The Hogues will hold a news conference Friday.
The father and son were arrested May 7 in connection with Arbery's killing, days after a cell phone video of the confrontation emerged. Gregory McMichael told police, according to the incident report, that Arbery attacked his son and was shot as they fought over the shotgun.
Attorneys for Arbery's family said Travis McMichael's lawyers were correct in saying no one should rush to judgment.
"The men who ambushed Ahmaud Arbery rushed to judgment on February 23," the statement from S. Lee Merritt, Benjamin Crump and L. Chris Stewart reads. They also say Travis McMichael should be presumed innocent in the legal system.
"We only wish that (he) had provided that same presumption of innocence to Ahmaud Arbery before chasing and killing him," the statement reads.
The McMichaels are being held in jail; a judge said last week that bail will be set later. Sheffield said he intends to ask a judge to release Travis McMichael on bail.
Gregory McMichael's defense team said they will ask for bail and they think "more of the truth will come out" at a preliminary hearing.
Neither hearing has been scheduled.
Arbery was jogging in the Satilla Shores neighborhood outside Brunswick on February 23 when he was fatally shot.
The elder McMichael said he thought Arbery looked like a suspect in a series of recent break-ins, according to the police incident report.
Gregory McMichael grabbed a handgun, his son took a shotgun and they pursued Arbery in a truck, the father told police, according to the report.
On two occasions, Arbery avoided them. When they caught up to him a third time, Travis McMichael exited the truck with a shotgun and a struggle ensued between him and Arbery.
Arbery was shot three times, including twice in the chest, according to an autopsy report obtained by CNN.
Arbery "died of multiple shotgun wounds sustained during a struggle for the shotgun," Georgia Bureau of Investigation medical examiner Edmund Donoghue wrote.
A driver who pulled up behind the McMichael's truck recorded video of the shooting. The graphic video surfaced earlier this month on a radio station website and was reposted on social media. It ignited national coverage of the killing and spurred protests in the area.
Criticism quickly grew over the handling of the case, which went through three district attorneys -- two of whom recused themselves -- before the Georgia Bureau of Investigation was brought in.
Many who saw the video online wondered why Gregory McMichael, a former police office and investigator for the local DA's office, and his son were not already in jail. Arbery's father, Marcus Abery Sr., and Atlanta Mayor Keisha Lance Bottoms called the incident a lynching.
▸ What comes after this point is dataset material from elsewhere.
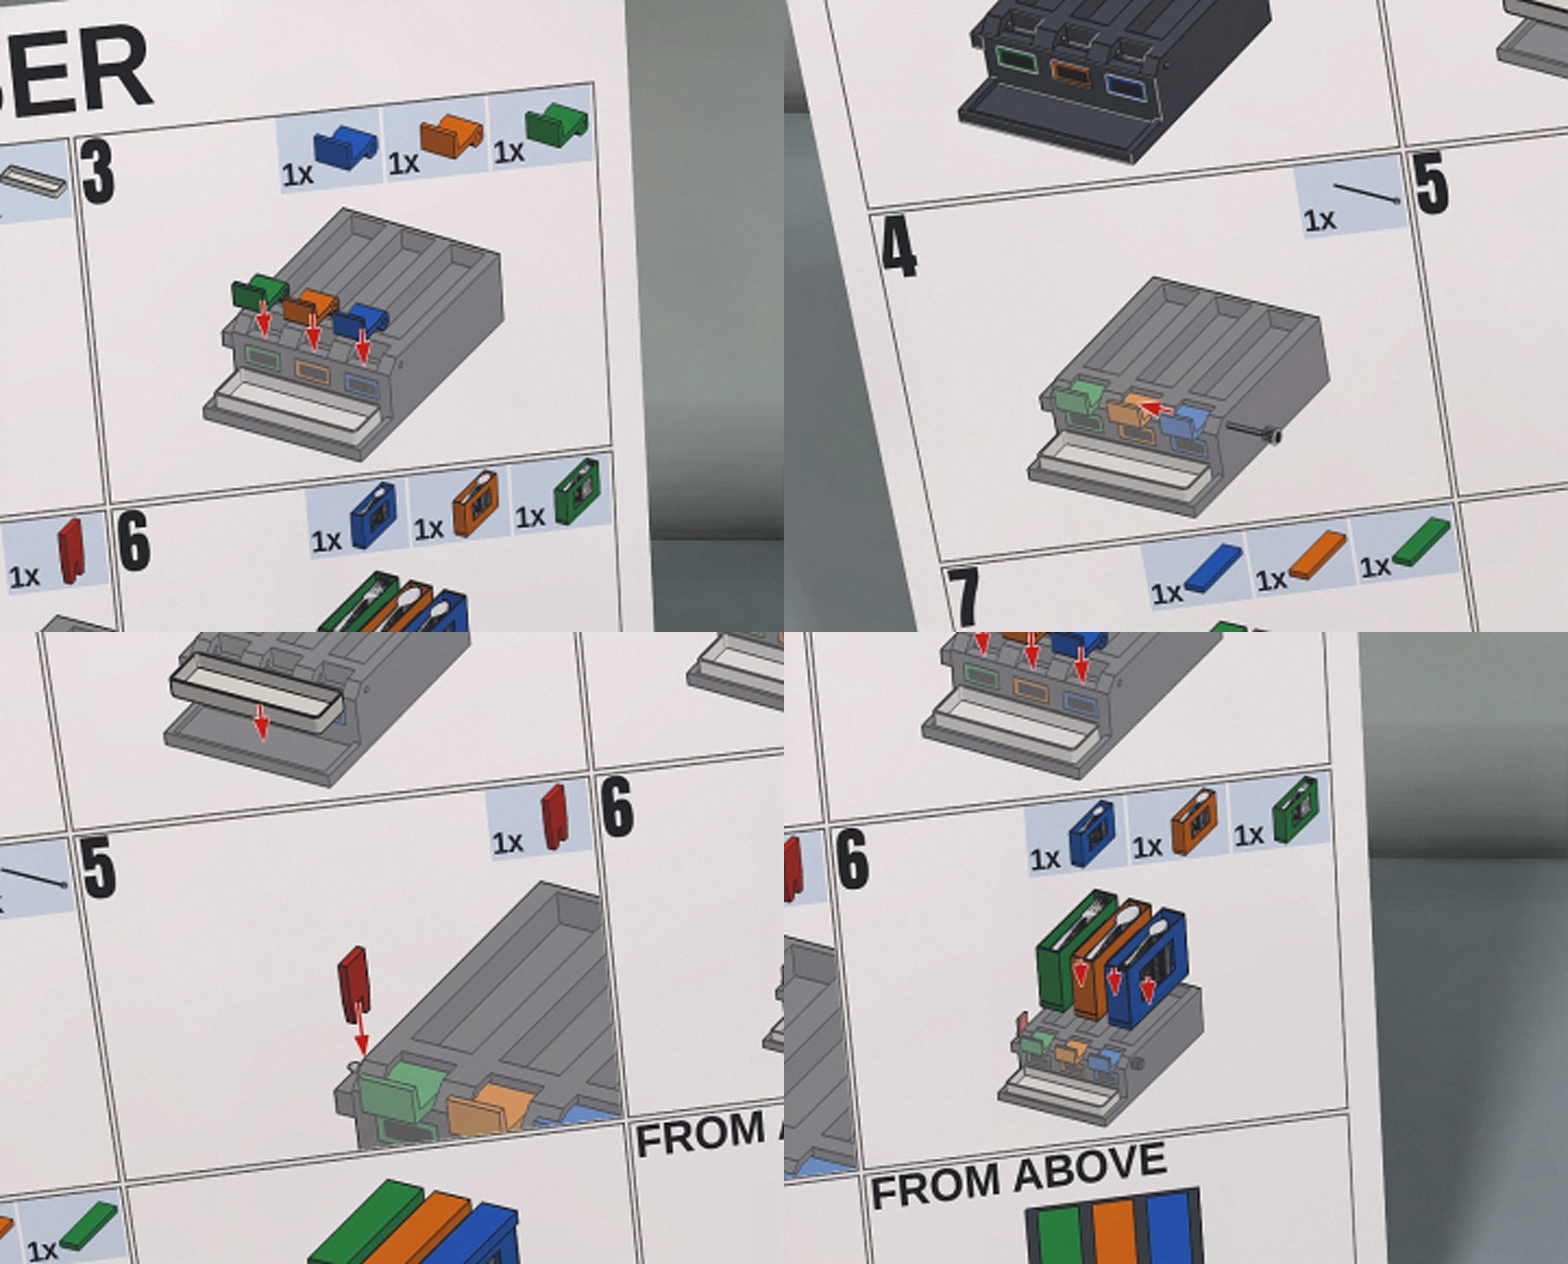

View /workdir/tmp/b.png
Surveillance video from a house under construction appears to show Arbery at the site minutes before he was killed. In that video, a man can be seen walking around and not touching anything.
The property owner, Larry English, said he did not report a crime after that episode, and he only saw the footage after Arbery's death, English's attorney, Elizabeth Graddy, has said.
"I don't want it to be put out and misused and misinterpreted for people to think that I had accused Mr. Arbery of stealing or robbery, because I never did," English told CNN's Chris Cuomo this week.
After the shooting, Gregory McMichael told police there had been "several break-ins" in the area, and that Arbery looked like a suspect caught on surveillance video.
A man who identified himself as Travis McMichael had called 911 on February 11 and told the operator he saw a man go into the house under construction.
Motion-sensor security cameras recorded surveillance video showing a trespassing on English's property on February 11, Graddy said. English told CNN he could not identify the person he says he saw on the video after the February 11 incident. He did not report the incident to the police, he said.
English lives several hours away from the house being built.